2. Demand Rising While Supply Stalls

  • Only 180,000 dwellings were approved in the year to March 2025, far below the government’s target of 1.2 million new homes by 2029.
  • Supply shortfalls, combined with interest rate cuts, are creating the perfect storm for property prices to rise.
Dwelling approvals 

3. First Home Buyers Surge with Expanded Support

  • The First Home Guarantee has been turbocharged, raising income caps and annual quotas.
  • This surge in buyer activity is expected to contribute to further increases in property prices.
 

4. Capital Cities Poised for Rebound

  • Melbourne, Hobart, Darwin and Canberra are showing signs of renewed momentum in property prices.
  • Dave predicts 2026 as the peak growth year, with 2025 serving as the platform, especially after the recent interest rate cuts.
  • Key factors: lower prices relative to long-term averages, improved yields, and early signs of rental growth.

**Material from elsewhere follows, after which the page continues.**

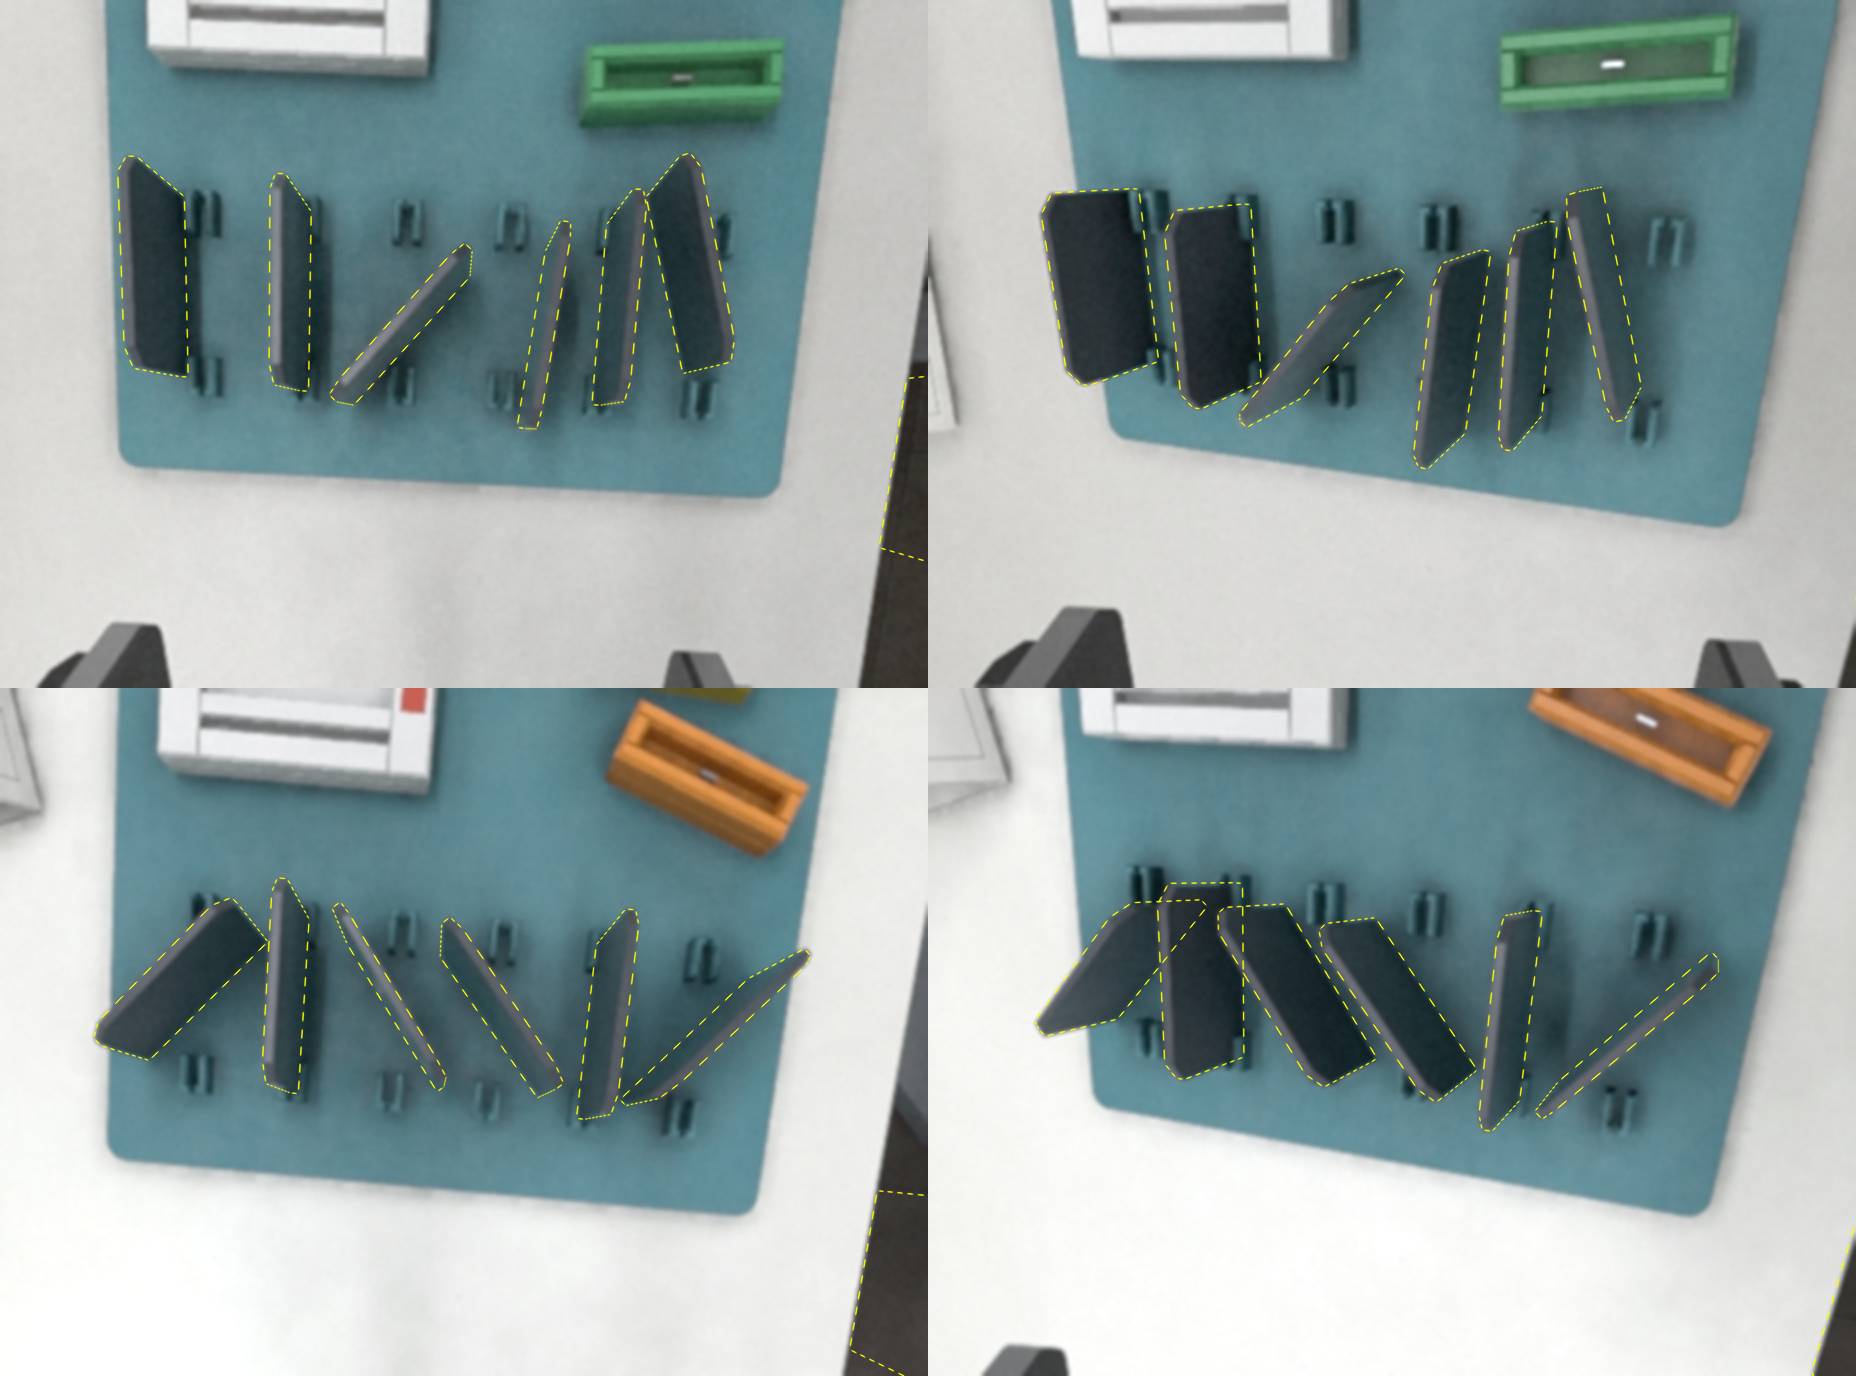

Source: Cotality (formerly CoreLogic)

 

5. Houses vs Units: The Price Gap Widens

  • Since 2020, house prices have surged 60%, compared to 30% for units.
  • With houses now around 30% more expensive, will affordability pressures drive buyers back to units?
  • The Trio explore whether unit property prices are due for a catch-up.
 

6. Regional vs Capital: A Market Shift Underway

  • Post-pandemic, regional property prices grew 74%, outperforming capital cities at 44%.
  • Now, the price gap is narrowing: capital city property prices are just 35% higher than the regions, compared to a historic 60%.
  • Based on cyclical patterns, a capital city resurgence in property prices may be on the horizon.
 

7. Mid-Year Forecasts: Are We On Track?

  • Dave updates his prediction: 4.5% national growth for 2025, up from his original 3–6% forecast.
  • Cate sees 6–9% national growth, especially if further interest rate cuts occur.
  • Mike maintains a conservative view: 3–4.9%, noting the slowdown in Perth, Brisbane and Adelaide.
  • All agree that the groundwork laid by the current interest rate cut cycle is likely to boost property prices.